I went through a similar thing when I was a child, except my mother also used to scratch so hard she'd draw blood, and spit in my face and scream so loudly directly into my ear that I now have permanent hearing problems in one ear. It started out the way you're describing it though :( I felt like you but didn't get the help I needed, and ended up attempting suicide when I was 17. She still uses the suicide attempt against me ten years later and jokes about how I'm such a screw up that I even failed at killing myself. PLEASE do not let things get to that point - I don't want you to end up like me!
Please document your marks and bruises by taking pictures of them on a camera or your phone (if you have one) or asking a trusted friend to take the pictures and email them to you. If you are still in school, your school counselor or pretty much any teacher is obligated to take action if there's any suspicion of child/adolescent abuse. Show the actual bruises if you still have them, and the photos you have. Tell them what you are going through, and that you tried to reason with your mother and avoided doing anything that might trigger her, but nothing helps. If you are worried that your mother will retaliate against you for reporting her, tell the teacher/counselor about your concerns about your safety. Ask them if they are going to write up a report, and if you should get a copy to show to the police because you're scared about your safety. They will take you all the more seriously if you make it clear that you expect them to do something to help you.
My suggestion is to go somewhere quiet and think about what you are going to say before you talk to the teacher or counselor, maybe write it down as a statement. You need to make sure that you communicate carefully, because often times young people are accused of being hormonal/emotional and blowing things out of proportion. It's up to you, but I would focus on the following things: public shaming and bullying regarding your weight and acne, her inability to manage her anger/uncontrolled outbursts of rage, and physical abuse... but leave out how she nitpicks the way you do laundry or whatever (because ALL parents nag about that stuff and that's not abuse!) You need to emphasize that she does NOT use her words and physical contact in the context of discipling or advising you, she does it to make you feel small and intimidate you. Some authority figures unfortunately believe that a little bit of physical punishment is a legit form of parental discipline and might not take you seriously if you just say "mom says mean things and hits me sometimes." However, if you emphasize that her actions and behavior are well beyond the realm of any well-meaning parenting style, you will get better results.
I'm not trying to scare you, I'm just trying to tell you all the things I wish an adult had told me back when I was growing up. I have three final pieces of advice for you: 1. Specifically tell an adult at your school that you are feeling suicidal because of your home environment, and ask if there's any way to get psychiatric help/counseling (trust me, it's really helpful.) 2. Pack a small bag/backpack with one change of clothing, clean underwear, toothbrush/toiletries, and any other necessities that you might need for an overnight stay somewhere and keep it somewhere that's easy for you to access in an emergency, and 3. If the school was unable to help you or things escalate to the point that you're in serious danger, grab the bag and get yourself to the nearest police station for help.

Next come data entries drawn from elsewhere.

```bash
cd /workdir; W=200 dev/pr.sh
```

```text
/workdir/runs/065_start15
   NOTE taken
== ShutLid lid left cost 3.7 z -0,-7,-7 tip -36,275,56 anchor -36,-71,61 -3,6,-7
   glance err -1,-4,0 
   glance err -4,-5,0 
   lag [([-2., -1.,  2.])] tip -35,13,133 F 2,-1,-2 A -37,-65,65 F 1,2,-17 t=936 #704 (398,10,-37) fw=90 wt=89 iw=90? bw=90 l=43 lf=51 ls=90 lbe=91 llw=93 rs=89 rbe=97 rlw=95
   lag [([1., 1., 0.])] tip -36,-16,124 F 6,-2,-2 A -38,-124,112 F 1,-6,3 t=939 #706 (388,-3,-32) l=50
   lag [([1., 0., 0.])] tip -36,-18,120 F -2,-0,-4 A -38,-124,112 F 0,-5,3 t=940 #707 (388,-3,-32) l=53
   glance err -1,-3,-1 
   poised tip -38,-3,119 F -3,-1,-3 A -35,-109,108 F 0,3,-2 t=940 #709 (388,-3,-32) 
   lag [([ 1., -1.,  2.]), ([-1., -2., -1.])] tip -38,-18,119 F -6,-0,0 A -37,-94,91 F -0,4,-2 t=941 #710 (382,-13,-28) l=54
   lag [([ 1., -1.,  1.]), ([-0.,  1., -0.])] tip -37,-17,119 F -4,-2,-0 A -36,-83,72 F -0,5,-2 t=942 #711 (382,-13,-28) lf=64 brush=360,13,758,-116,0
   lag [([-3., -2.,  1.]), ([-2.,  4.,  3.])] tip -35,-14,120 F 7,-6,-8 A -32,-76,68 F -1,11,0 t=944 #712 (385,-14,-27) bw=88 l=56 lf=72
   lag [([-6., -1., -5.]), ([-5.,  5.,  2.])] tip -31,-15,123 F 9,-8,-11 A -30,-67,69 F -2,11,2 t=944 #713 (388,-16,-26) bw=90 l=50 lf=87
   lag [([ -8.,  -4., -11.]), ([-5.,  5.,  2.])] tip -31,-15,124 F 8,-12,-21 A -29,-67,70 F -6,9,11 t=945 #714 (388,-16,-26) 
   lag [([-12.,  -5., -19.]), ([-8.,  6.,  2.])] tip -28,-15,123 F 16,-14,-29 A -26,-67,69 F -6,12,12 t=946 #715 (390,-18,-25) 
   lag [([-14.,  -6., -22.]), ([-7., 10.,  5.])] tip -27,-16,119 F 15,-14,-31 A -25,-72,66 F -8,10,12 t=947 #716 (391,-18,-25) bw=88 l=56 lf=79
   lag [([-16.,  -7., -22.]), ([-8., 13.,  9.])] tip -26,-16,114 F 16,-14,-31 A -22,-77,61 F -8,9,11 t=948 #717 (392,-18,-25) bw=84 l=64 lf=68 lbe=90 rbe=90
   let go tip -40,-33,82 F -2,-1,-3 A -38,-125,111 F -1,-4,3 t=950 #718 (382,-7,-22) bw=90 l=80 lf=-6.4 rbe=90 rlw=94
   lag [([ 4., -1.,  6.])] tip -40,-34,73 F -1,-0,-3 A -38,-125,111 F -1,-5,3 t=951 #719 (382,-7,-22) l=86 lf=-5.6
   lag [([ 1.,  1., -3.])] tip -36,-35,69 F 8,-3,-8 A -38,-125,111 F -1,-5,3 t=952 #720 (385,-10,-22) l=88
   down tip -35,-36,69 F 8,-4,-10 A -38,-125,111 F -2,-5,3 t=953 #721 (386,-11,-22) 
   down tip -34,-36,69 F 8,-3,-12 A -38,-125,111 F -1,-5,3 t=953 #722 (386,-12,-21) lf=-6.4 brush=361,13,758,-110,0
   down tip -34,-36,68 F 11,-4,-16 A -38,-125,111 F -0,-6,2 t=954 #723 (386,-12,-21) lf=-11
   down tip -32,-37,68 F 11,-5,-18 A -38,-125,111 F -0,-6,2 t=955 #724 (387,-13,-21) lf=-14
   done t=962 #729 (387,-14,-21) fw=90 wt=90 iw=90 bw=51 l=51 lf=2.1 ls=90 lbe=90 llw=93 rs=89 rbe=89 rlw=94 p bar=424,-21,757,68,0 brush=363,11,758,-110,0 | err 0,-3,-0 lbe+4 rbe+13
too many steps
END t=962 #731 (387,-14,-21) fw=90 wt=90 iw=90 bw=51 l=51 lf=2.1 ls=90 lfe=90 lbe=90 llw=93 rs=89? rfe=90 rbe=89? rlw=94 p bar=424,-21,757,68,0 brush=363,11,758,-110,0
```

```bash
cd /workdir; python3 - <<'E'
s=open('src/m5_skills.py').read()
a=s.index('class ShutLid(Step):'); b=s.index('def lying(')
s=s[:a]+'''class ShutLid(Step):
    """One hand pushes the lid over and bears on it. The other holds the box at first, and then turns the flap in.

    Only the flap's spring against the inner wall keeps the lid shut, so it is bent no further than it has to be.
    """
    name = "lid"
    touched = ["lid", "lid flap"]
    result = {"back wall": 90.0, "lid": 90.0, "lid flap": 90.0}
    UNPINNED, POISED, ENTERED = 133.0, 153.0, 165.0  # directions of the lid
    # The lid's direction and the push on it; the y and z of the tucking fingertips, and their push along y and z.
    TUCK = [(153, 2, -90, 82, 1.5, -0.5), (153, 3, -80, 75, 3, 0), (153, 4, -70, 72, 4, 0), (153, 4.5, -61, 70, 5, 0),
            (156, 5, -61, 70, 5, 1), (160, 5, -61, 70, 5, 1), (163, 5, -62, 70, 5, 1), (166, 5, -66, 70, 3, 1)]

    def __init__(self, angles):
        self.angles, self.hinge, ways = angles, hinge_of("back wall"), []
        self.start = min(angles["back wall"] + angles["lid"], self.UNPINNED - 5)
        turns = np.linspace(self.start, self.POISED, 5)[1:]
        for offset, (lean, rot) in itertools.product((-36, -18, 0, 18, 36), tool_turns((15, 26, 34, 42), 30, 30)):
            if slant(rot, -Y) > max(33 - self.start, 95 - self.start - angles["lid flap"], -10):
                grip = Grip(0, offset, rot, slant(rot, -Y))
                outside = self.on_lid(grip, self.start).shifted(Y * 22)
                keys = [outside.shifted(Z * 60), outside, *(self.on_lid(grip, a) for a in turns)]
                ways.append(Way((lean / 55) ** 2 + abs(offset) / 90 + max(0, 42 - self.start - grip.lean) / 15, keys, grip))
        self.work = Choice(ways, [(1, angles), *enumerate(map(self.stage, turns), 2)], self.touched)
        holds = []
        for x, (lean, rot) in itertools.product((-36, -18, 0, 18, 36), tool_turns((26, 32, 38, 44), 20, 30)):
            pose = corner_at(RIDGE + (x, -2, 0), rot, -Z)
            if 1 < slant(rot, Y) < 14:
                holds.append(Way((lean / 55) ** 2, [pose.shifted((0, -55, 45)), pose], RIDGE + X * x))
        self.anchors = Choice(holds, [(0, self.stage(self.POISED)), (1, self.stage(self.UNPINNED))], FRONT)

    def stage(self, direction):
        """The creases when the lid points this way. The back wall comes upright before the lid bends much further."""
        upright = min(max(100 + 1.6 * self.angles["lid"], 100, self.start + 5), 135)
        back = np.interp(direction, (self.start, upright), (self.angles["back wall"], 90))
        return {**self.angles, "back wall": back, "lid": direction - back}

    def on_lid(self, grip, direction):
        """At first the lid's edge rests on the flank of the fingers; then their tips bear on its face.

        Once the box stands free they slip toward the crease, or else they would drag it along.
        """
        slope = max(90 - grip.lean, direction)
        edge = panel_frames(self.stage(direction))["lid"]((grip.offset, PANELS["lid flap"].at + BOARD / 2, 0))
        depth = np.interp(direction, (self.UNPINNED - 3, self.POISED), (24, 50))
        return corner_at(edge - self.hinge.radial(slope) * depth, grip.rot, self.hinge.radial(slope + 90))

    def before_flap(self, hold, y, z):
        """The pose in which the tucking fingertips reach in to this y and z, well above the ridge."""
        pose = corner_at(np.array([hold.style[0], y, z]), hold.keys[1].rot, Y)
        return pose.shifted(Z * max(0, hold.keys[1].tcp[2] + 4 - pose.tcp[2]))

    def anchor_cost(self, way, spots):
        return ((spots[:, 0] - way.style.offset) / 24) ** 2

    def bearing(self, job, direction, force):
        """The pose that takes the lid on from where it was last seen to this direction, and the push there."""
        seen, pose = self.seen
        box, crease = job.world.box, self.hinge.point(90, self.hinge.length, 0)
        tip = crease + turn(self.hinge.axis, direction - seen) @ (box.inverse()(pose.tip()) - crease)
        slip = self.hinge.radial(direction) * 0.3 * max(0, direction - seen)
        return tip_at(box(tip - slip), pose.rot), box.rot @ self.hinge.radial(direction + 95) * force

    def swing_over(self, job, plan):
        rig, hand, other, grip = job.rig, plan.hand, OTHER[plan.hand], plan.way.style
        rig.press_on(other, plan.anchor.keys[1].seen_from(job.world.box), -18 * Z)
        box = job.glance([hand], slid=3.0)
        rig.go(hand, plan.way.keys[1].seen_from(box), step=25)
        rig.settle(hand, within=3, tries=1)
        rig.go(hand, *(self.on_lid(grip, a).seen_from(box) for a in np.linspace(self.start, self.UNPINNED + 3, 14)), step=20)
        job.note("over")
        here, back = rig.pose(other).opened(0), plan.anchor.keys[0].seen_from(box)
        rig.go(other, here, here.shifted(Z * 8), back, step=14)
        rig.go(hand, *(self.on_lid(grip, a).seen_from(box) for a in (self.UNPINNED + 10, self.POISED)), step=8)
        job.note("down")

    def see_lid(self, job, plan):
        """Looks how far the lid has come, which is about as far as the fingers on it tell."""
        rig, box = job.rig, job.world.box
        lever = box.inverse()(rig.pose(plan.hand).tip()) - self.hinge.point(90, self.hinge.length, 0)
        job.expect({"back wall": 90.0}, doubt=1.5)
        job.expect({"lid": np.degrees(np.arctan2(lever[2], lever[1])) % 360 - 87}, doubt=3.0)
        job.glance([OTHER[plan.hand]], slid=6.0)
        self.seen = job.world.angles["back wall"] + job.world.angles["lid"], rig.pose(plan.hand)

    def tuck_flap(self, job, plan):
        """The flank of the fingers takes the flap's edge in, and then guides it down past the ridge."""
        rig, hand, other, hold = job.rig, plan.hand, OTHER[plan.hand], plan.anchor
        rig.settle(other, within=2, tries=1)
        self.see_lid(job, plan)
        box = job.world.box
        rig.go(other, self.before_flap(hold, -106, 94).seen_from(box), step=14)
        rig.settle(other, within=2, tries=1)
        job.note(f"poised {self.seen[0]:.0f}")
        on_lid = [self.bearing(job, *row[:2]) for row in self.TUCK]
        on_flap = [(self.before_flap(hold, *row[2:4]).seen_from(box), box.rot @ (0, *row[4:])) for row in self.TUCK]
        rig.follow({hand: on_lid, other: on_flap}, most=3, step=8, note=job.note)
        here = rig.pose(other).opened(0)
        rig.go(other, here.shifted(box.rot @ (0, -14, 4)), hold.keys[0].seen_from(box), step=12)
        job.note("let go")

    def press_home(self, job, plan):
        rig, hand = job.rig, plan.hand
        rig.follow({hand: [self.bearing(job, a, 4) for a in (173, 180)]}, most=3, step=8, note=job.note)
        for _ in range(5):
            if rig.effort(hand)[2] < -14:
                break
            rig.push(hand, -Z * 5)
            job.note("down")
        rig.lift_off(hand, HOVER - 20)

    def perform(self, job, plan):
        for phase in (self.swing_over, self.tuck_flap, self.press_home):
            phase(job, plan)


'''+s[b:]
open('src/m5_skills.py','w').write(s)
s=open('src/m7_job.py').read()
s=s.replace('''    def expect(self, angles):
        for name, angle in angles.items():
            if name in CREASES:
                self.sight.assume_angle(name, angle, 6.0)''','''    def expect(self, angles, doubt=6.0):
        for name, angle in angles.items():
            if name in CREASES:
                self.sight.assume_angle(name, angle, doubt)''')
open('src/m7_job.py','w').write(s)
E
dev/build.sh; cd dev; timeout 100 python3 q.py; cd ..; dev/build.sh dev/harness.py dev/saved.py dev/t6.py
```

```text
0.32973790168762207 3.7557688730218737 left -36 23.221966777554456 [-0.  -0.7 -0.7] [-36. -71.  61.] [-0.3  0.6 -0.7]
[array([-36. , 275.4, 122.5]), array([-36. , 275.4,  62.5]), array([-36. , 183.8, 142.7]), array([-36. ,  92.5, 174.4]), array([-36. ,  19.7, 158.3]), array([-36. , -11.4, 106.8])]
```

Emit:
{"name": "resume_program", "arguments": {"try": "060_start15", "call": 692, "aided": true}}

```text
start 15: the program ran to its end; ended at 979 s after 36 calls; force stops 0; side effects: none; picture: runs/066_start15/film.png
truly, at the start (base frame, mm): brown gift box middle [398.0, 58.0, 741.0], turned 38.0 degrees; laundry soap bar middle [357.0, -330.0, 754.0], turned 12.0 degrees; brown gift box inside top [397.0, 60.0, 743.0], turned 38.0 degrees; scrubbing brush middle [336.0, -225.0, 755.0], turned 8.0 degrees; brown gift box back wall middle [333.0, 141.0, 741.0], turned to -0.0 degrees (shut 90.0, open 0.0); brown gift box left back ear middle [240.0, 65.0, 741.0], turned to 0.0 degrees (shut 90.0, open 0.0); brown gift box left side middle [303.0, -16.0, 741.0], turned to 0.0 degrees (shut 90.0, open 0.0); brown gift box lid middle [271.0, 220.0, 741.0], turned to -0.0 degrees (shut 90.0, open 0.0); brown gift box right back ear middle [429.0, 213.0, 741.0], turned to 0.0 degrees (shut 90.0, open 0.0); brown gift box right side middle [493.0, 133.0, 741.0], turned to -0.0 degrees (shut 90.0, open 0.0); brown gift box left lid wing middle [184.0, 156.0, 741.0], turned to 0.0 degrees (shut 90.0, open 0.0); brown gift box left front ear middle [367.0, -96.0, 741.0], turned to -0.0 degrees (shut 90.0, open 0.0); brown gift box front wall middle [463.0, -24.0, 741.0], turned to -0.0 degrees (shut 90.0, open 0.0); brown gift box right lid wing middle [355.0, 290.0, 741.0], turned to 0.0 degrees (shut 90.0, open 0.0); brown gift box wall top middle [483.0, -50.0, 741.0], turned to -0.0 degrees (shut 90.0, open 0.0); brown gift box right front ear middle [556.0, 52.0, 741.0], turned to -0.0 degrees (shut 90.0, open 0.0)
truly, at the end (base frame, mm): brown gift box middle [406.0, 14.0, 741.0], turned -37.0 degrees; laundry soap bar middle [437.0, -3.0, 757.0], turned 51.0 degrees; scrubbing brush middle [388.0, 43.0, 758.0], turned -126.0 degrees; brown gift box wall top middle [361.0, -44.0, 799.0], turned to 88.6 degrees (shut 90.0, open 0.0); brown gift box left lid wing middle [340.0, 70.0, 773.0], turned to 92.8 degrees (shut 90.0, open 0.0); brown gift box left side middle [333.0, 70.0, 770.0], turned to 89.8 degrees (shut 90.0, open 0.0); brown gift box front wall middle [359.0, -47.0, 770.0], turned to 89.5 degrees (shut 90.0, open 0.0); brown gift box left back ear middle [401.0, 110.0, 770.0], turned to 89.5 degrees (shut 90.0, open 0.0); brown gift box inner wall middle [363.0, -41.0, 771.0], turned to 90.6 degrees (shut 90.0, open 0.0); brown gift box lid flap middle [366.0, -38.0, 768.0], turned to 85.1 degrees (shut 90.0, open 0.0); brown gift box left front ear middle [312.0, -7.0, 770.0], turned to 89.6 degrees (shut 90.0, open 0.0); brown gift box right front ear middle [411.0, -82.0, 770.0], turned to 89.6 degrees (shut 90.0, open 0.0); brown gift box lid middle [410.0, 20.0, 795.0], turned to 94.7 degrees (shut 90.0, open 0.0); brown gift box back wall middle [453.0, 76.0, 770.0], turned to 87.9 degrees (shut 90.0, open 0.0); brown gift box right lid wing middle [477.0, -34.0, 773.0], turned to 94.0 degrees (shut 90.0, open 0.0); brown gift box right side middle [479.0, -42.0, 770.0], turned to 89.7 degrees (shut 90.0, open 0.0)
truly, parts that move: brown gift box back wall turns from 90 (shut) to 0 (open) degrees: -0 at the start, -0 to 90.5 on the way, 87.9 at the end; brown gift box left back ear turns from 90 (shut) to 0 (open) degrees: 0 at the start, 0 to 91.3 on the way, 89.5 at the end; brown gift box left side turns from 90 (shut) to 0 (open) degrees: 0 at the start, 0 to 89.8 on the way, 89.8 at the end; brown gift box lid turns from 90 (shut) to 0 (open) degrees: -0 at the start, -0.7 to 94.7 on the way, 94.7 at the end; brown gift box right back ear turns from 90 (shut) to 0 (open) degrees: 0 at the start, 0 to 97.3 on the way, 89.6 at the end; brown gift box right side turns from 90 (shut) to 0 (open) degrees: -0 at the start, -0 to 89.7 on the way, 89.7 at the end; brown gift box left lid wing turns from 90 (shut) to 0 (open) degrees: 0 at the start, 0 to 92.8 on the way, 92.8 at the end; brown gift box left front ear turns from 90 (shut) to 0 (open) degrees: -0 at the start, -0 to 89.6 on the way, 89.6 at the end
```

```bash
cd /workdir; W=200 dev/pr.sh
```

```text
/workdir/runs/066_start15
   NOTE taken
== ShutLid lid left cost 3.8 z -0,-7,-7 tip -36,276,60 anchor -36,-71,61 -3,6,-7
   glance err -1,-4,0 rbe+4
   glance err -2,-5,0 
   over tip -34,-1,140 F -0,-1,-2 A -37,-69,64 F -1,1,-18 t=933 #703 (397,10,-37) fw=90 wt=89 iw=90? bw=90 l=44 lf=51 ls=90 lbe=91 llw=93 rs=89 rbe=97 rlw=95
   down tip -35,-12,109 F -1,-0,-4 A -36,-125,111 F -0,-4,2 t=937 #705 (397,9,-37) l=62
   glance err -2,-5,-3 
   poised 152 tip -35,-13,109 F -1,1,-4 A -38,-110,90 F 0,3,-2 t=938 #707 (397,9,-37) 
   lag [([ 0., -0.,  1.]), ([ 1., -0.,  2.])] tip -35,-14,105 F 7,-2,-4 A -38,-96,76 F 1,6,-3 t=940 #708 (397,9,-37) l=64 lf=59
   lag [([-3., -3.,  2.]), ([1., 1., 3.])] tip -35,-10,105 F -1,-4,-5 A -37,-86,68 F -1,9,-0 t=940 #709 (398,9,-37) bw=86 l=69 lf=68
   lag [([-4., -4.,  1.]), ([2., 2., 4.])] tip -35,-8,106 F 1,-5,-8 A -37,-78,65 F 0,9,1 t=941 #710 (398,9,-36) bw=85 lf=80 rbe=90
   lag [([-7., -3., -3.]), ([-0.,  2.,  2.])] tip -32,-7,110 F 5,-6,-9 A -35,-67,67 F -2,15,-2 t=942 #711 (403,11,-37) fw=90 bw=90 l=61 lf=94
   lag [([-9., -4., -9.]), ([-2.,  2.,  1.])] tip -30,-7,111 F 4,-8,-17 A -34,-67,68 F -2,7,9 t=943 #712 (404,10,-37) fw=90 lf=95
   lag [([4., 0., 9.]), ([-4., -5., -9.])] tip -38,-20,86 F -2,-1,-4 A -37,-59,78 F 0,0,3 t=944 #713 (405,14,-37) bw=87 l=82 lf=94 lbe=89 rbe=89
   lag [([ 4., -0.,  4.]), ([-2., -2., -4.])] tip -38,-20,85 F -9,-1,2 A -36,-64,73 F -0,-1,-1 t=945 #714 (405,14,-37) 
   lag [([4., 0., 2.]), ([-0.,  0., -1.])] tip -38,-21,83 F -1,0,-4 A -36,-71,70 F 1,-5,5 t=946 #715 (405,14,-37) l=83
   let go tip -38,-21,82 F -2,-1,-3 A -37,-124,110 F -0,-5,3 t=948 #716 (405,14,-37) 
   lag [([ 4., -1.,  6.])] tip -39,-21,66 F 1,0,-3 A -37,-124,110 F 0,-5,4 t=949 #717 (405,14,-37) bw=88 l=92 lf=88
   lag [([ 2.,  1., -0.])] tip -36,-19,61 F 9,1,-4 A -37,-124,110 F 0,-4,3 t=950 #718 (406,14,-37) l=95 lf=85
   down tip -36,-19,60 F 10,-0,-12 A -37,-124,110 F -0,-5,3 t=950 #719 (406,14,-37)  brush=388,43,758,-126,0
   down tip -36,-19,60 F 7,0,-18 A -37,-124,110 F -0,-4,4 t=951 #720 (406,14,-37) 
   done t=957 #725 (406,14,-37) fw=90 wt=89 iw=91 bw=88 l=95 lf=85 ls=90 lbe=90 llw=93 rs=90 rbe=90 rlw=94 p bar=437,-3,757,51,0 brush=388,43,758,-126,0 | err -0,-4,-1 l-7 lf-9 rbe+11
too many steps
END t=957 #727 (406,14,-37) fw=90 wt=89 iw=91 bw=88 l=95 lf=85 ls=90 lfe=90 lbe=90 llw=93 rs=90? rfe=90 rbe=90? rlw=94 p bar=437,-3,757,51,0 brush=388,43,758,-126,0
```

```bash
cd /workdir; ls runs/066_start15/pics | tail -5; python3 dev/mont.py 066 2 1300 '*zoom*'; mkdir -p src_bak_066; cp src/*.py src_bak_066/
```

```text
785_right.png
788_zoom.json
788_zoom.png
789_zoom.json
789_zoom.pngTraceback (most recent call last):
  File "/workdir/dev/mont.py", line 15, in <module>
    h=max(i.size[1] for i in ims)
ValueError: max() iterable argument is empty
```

I'm praying for you, and hope that you get the help that you need.
Don't talk back, that's all you have to do. And yeah you're mom is being a b****, I've went through the same thing w my father. Criticized me on everything, but don't take it to heart. They are unhappy with themselves. If she's hurting you like my father did to me, than leave. Call the police and leave. We can't help you. At all. Take that sh** in your own matters Bc we can't do anything about it. How about you actually stand up for your self and leave? Idk what else to say to this but you'll get through it. I hope everything goes well (:
She's unhappy with herself and is taking it out on you. A lot of parents try to live vicariously through their children, but if they don't see their children in a positive light, then it messes up their "living vicariously" thing. You're being abused and should probably find a way out. Don't try to be perfect, don't let her ideas control you.